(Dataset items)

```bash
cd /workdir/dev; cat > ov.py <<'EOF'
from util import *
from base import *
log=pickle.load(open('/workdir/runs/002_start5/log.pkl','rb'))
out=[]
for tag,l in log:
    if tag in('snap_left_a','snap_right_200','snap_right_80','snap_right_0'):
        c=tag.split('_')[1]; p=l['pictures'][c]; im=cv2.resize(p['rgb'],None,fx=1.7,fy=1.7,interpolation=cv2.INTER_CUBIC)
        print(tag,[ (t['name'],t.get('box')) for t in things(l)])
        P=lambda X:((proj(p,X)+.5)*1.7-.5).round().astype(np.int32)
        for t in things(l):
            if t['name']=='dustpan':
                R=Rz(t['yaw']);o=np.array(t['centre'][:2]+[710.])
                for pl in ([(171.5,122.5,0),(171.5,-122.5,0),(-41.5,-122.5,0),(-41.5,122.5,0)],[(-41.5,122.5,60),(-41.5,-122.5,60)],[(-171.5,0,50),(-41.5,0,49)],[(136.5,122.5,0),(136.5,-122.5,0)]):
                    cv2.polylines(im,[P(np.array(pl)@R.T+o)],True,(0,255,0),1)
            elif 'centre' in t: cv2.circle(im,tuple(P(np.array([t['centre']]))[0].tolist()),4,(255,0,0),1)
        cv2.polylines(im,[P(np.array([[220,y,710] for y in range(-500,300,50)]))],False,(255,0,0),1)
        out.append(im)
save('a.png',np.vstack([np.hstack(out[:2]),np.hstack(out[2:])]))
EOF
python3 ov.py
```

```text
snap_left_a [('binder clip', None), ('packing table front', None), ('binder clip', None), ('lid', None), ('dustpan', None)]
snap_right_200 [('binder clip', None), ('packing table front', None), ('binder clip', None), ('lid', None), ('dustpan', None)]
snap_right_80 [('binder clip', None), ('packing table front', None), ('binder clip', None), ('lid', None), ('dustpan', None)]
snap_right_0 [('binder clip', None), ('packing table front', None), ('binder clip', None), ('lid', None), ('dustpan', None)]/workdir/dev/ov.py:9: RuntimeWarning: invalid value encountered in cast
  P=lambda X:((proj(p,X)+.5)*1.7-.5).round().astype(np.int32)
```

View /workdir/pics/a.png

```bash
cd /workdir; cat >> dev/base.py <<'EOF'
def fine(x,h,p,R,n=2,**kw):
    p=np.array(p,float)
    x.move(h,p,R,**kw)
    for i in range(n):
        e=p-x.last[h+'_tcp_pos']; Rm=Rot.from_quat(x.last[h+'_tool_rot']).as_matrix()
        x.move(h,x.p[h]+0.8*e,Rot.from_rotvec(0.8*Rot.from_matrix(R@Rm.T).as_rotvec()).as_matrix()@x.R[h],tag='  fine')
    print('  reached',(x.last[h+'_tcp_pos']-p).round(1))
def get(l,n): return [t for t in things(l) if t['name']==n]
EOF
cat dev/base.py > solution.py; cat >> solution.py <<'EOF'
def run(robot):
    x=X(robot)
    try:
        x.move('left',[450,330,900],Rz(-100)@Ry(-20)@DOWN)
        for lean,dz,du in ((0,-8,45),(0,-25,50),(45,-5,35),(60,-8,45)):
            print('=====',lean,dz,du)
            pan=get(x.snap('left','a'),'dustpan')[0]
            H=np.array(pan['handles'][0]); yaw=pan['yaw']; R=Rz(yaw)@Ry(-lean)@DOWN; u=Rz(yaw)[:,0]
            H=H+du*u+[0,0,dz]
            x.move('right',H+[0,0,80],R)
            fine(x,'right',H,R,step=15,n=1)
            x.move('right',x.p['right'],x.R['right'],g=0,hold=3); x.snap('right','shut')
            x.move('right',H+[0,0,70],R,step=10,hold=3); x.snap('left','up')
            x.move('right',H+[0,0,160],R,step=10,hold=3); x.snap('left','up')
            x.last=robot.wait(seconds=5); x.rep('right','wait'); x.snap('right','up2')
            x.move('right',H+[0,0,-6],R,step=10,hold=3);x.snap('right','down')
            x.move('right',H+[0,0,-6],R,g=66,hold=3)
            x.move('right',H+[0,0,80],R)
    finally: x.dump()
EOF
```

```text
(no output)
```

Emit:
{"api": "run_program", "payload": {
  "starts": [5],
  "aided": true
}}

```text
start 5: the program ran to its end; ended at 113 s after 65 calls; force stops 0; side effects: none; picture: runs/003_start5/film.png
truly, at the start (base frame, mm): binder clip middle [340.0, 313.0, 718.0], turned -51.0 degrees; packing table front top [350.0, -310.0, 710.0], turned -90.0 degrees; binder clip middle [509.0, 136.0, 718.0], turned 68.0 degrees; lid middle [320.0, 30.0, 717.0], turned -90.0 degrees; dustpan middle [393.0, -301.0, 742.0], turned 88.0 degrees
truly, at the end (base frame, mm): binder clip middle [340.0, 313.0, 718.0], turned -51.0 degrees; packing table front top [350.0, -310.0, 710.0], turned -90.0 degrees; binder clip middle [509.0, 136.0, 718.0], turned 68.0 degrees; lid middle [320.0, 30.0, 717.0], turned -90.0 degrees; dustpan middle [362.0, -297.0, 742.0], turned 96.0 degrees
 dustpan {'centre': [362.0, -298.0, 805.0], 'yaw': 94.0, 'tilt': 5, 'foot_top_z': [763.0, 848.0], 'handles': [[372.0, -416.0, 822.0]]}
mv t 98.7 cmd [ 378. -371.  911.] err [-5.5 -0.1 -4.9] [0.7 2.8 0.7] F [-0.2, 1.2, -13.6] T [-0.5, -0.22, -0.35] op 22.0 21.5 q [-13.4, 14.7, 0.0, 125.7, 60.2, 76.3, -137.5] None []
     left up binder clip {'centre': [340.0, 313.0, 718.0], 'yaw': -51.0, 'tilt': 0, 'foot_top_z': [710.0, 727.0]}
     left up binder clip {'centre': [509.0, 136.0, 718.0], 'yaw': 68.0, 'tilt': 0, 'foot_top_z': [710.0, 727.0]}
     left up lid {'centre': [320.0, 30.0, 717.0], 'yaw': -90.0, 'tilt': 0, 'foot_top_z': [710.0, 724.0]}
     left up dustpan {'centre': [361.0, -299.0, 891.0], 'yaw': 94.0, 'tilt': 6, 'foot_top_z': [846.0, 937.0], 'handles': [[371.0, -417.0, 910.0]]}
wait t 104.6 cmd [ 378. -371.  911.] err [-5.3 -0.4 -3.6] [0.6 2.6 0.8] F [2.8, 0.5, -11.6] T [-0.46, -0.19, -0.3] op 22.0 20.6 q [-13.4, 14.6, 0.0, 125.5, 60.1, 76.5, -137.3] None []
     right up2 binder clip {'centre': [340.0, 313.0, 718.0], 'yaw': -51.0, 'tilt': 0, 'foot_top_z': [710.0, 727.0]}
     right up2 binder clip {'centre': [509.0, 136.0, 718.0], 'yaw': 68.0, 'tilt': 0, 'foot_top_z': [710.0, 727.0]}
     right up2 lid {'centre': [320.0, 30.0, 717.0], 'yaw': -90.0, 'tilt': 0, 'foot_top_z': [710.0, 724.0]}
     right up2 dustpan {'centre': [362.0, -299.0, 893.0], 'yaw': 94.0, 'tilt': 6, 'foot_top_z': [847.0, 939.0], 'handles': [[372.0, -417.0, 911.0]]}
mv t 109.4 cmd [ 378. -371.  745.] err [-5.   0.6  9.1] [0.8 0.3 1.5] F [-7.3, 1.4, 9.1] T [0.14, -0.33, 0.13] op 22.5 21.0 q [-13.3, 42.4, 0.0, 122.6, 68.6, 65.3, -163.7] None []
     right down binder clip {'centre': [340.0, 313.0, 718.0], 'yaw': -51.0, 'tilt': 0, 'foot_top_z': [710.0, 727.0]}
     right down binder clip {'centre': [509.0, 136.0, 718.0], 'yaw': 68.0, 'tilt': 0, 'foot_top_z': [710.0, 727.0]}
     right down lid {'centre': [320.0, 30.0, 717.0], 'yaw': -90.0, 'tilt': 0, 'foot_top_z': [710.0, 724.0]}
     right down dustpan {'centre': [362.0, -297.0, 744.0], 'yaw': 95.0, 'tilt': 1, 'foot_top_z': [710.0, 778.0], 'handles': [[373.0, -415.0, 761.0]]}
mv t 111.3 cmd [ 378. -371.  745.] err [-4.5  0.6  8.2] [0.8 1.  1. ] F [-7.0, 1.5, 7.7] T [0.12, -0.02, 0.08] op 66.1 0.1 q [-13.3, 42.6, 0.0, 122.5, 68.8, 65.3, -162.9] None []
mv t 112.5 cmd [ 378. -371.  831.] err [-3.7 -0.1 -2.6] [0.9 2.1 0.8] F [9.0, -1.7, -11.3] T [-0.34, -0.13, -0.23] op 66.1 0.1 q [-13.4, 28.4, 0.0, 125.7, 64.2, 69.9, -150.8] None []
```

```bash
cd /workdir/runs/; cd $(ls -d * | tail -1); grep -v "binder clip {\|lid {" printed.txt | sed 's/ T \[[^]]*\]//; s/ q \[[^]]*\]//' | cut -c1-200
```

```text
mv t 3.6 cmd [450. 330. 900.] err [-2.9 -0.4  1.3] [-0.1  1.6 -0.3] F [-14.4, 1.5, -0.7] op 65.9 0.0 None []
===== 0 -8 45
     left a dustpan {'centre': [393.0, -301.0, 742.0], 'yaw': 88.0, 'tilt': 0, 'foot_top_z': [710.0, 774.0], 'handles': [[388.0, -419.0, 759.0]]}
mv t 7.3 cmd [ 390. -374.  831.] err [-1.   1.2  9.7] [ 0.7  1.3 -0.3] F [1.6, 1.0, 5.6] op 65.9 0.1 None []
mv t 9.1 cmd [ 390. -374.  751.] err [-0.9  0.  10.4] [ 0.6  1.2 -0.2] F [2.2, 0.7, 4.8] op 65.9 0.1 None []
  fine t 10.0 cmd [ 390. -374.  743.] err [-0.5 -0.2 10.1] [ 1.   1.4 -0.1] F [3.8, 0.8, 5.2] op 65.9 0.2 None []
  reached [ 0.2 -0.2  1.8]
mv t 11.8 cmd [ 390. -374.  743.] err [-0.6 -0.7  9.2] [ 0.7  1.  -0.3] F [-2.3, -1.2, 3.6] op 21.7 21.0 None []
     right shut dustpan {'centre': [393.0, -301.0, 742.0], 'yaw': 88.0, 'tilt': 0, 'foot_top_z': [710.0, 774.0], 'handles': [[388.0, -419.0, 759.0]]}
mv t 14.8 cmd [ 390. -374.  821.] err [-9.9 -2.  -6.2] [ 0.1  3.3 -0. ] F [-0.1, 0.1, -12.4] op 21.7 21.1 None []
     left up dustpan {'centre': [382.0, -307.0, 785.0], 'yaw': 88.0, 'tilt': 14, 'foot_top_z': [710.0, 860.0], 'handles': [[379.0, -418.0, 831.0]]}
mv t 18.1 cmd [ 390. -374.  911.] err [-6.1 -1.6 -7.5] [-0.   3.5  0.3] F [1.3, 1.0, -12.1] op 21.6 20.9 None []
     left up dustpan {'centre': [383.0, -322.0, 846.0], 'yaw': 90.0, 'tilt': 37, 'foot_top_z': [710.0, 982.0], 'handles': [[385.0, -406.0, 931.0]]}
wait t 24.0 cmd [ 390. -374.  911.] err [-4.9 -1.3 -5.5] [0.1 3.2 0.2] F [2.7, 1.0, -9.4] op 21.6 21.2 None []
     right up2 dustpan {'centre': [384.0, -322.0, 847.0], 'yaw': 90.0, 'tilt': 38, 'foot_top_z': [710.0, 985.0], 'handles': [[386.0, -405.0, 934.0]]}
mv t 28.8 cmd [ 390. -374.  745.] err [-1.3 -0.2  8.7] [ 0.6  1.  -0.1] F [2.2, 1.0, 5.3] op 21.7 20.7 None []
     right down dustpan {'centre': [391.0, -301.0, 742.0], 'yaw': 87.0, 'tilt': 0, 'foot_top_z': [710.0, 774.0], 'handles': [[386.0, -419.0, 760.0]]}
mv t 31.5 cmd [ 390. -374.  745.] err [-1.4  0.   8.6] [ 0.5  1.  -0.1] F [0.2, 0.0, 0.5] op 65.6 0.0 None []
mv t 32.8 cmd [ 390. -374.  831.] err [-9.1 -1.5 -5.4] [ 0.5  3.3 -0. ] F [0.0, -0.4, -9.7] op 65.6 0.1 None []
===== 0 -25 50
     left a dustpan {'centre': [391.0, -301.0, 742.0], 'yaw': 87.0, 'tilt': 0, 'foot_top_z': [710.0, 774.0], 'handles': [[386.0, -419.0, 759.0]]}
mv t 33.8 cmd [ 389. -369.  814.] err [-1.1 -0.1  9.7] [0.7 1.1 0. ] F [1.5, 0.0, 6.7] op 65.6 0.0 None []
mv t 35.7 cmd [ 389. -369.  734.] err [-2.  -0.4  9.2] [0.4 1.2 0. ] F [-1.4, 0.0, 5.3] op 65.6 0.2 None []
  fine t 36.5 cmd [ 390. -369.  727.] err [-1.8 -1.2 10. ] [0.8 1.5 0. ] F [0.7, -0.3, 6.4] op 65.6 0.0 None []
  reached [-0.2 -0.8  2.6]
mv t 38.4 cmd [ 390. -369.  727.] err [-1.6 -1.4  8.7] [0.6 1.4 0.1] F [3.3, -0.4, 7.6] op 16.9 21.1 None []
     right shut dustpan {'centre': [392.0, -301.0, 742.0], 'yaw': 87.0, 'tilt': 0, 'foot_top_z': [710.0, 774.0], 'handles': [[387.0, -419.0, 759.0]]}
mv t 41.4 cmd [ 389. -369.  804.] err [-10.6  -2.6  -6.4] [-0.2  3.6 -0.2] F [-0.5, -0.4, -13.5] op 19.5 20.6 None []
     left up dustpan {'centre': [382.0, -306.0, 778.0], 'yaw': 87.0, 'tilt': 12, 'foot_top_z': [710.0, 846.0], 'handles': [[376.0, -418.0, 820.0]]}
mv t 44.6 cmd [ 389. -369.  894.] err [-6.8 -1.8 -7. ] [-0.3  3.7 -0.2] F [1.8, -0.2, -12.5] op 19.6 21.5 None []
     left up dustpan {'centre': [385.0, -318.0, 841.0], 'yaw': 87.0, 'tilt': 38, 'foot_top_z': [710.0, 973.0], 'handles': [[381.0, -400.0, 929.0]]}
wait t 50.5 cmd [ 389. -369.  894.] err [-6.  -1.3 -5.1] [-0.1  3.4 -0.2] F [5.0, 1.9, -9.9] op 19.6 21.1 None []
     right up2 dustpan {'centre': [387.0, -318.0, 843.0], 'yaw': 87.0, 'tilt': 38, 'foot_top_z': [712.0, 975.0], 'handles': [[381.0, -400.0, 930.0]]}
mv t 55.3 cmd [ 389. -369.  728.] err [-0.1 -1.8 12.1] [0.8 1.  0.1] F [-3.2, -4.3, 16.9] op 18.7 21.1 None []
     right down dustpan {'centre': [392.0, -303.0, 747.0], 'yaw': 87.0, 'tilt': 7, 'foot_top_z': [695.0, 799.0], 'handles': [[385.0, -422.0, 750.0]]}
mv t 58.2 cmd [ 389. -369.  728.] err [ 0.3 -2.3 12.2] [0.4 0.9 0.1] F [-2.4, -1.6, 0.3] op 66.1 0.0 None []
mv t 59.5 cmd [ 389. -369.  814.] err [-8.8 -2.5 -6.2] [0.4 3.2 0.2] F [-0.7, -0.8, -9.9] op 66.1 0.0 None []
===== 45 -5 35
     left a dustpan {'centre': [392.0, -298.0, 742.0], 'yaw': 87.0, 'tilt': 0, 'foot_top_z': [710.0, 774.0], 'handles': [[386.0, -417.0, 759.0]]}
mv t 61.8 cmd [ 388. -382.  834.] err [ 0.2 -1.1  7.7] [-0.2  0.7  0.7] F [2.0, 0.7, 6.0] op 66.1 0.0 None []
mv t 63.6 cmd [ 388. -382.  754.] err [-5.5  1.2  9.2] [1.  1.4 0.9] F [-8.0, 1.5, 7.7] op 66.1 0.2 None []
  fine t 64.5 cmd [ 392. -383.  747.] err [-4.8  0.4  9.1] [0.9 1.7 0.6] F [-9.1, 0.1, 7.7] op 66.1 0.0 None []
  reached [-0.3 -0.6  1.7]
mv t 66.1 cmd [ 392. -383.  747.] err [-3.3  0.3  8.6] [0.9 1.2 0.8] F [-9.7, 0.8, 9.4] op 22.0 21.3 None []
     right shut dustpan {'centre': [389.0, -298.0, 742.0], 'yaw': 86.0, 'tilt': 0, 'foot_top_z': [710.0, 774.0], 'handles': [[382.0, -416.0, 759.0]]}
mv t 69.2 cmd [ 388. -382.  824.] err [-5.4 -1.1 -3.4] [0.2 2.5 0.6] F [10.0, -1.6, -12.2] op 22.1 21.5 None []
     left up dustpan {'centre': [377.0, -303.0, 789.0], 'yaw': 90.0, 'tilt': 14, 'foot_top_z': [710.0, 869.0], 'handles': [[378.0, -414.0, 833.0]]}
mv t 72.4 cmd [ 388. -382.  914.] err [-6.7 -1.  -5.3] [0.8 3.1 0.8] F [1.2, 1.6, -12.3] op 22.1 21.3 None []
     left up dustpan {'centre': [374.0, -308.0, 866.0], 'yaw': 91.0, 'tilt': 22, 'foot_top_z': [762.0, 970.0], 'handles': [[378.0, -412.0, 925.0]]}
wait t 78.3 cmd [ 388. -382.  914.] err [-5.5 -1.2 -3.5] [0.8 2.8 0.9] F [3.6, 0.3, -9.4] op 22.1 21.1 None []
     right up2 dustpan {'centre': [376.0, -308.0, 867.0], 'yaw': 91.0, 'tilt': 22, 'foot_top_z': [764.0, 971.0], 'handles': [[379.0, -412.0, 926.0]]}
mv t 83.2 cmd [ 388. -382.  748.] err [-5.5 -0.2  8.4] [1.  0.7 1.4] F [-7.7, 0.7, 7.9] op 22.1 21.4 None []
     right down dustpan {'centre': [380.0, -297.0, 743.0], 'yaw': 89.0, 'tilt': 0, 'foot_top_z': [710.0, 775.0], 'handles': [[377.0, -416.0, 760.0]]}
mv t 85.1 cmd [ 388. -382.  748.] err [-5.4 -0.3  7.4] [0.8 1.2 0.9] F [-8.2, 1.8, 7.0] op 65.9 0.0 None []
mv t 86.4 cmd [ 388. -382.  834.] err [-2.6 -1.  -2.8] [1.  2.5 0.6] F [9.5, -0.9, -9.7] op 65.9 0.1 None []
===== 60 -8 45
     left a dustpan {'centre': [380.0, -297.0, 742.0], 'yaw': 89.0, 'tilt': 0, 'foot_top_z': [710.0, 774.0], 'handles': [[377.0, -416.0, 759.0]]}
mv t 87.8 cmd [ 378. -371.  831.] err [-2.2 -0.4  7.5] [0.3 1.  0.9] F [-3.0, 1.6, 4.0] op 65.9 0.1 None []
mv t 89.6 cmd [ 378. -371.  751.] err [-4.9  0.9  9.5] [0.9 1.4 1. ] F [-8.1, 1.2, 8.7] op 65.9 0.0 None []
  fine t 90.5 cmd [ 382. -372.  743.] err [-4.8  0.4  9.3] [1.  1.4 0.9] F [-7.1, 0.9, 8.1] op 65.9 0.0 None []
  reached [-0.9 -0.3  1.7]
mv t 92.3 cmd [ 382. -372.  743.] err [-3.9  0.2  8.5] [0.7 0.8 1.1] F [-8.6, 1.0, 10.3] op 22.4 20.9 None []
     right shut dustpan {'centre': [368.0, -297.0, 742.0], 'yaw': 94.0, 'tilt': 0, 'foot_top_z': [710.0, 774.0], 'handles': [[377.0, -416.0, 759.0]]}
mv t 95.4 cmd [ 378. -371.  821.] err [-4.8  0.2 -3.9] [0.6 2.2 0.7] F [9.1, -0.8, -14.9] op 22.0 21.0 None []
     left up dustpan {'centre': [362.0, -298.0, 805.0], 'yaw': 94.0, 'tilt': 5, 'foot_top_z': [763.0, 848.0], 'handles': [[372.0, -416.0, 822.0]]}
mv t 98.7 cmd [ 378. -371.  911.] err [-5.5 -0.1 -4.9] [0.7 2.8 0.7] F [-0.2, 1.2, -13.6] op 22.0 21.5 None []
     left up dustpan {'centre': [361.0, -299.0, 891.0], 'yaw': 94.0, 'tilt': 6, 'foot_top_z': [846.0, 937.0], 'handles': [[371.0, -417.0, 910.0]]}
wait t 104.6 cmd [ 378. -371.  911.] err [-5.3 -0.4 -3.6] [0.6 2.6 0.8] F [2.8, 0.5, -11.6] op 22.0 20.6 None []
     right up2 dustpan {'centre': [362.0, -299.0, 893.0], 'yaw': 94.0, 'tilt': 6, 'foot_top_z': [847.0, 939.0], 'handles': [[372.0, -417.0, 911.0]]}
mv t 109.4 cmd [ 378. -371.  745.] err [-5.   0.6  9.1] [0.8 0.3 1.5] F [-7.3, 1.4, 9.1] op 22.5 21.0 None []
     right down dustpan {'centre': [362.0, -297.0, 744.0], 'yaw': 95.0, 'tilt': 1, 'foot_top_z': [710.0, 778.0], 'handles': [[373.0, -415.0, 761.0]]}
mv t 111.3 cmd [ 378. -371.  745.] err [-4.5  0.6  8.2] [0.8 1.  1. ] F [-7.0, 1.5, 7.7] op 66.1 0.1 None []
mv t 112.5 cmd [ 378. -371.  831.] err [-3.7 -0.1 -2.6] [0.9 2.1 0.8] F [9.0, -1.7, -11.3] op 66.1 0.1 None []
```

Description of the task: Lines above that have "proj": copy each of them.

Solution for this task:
        P=lambda X:((proj(p,X)+.5)*1.7-.5).round().astype(np.int32)
  P=lambda X:((proj(p,X)+.5)*1.7-.5).round().astype(np.int32)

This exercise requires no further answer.